Haley Flaherty as Janet (Miss Honey in Matilda on the West End) is a masterclass in comedic arc — her journey from wholesome fiancée to liberated adventurer traced with warmth and an impeccable comic instinct. Her "Touch-A, Touch-A, Touch-A, Touch Me" was an audience highlight: fizzy, knowing, perfectly pitched. James Bisp makes for an endearingly straight-faced Brad, his guileless bafflement a perfect foil for the madness around him.

But the performance of the night — the performance that had the Casino de Paris on its feet even mid-sweat-break — was Morgan Jackson as Rocky (Heathers, Mamma Mia!). The role is notoriously difficult to play: Rocky speaks almost nothing, exists largely as a physical presence, and risks becoming mere scenery. Jackson makes him something else entirely — a creature of pure kinetic energy and unexpected pathos, with a physicality so assured and so precisely timed that every entrance felt like an event. His rapport with the audience was instinctive and immediate. In the punishing heat, with the stage slick and the air thick, his control never wavered. It was a remarkable display.
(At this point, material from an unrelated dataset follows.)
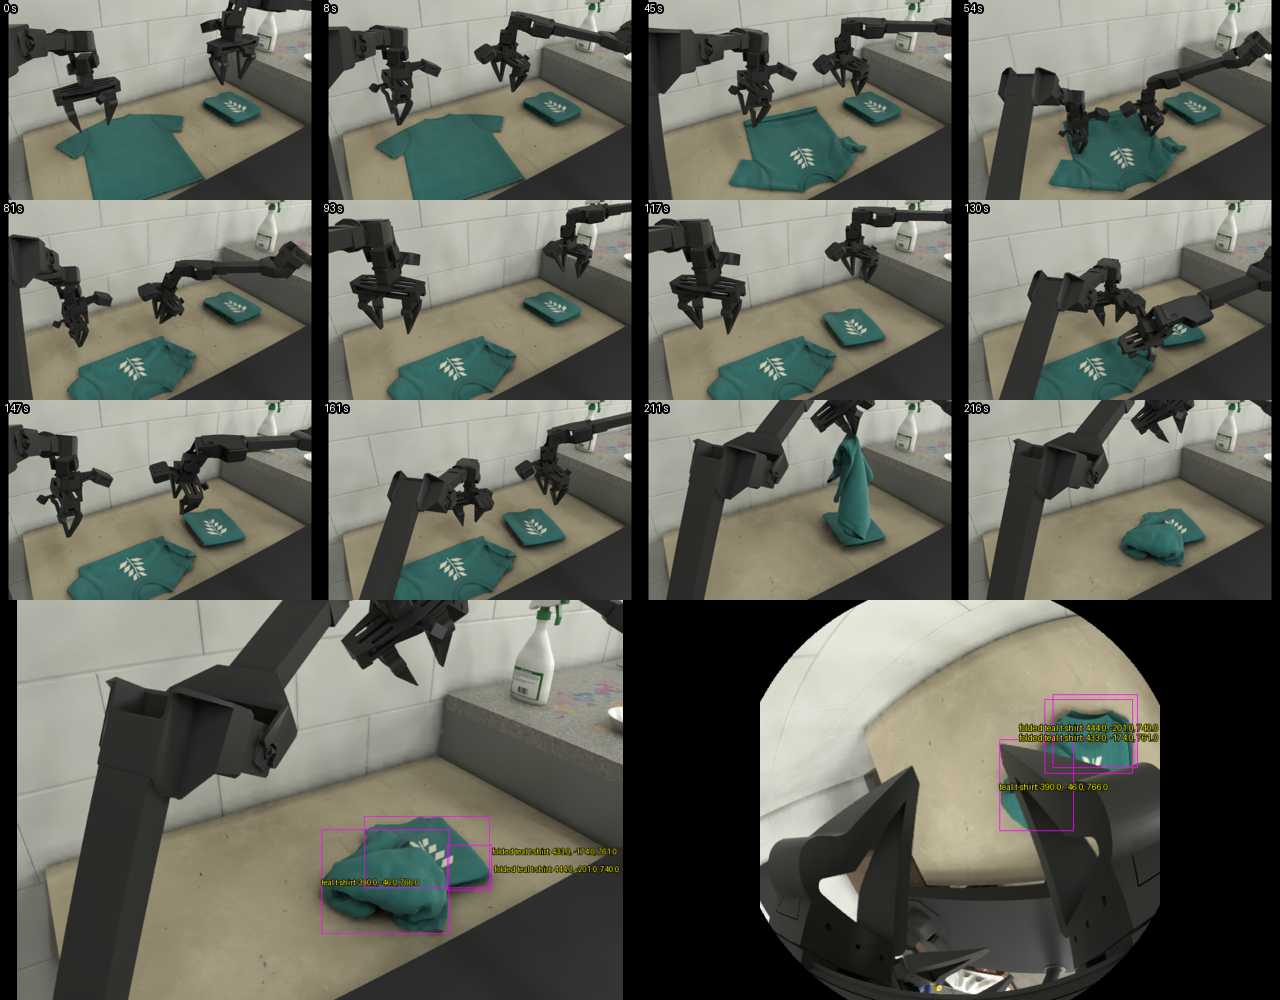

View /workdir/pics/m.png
Equal credit for the evening's electric physical life belongs to choreographer Nathan M. Wright (High Society, The Old Vic — nominated for both WhatsOnStage and Broadway World Best Choreography awards). Wright has been dancing since the age of six, and his career has encompassed everything from Baz Luhrmann films to the 2014 Sochi Winter Olympics Opening Ceremony. This is, by his own count, his thirteenth production of Rocky Horror, and the fluency shows. He designs movement sequences that are easy to watch and easy to join in with — "when all the characters come together for a number it's an excitement. It just lights up the stage," he has said. The Time Warp, under his direction, remains the most reliably ecstatic five minutes in musical theatre, and on this night, with a Paris audience releasing the tensions of a week-long heatwave emergency into every kick and thrust, it reached something close to transcendence.

The supporting company was uniformly strong: Ryan Carter-Wilson a menacing, reptilian Riff Raff; Laura Bird sharp and watchable as Magenta; Daisy Steere bringing genuine fizz to Columbia; and Edward Bullingham (Grease, Rent) relishing every second of his dual turn as Eddie and Dr. Scott.

The show is performed in English with French surtitles, and the Parisian crowd had no difficulty keeping pace — the show's universal language of liberation transcends any linguistic barrier. Costumes are by the legendary Sue Blane, who designed the original 1973 production, and her aesthetic — bold, theatrical, timeless in its outrageousness — remains untouchable. Lighting by Nick Richings gave the steam and sweat of the evening a certain unplanned atmosphere that no lighting board can entirely reproduce.

This particular evening will be remembered as one in which a production triumphed despite extraordinary conditions — but more than that, as proof of something this show has always argued: that theatre, at its best, is a living contract between performers and audience, renegotiated in real time, night after night. On a record-breaking June night in a sweltering Paris venue, with mops appearing between scenes and the crowd cheering the cast home like marathon runners crossing the finish line, that contract was honoured completely.

Rocky Horror runs at the Casino de Paris through 28 June. Two performances remain. Bring a fan. Bring water. Go.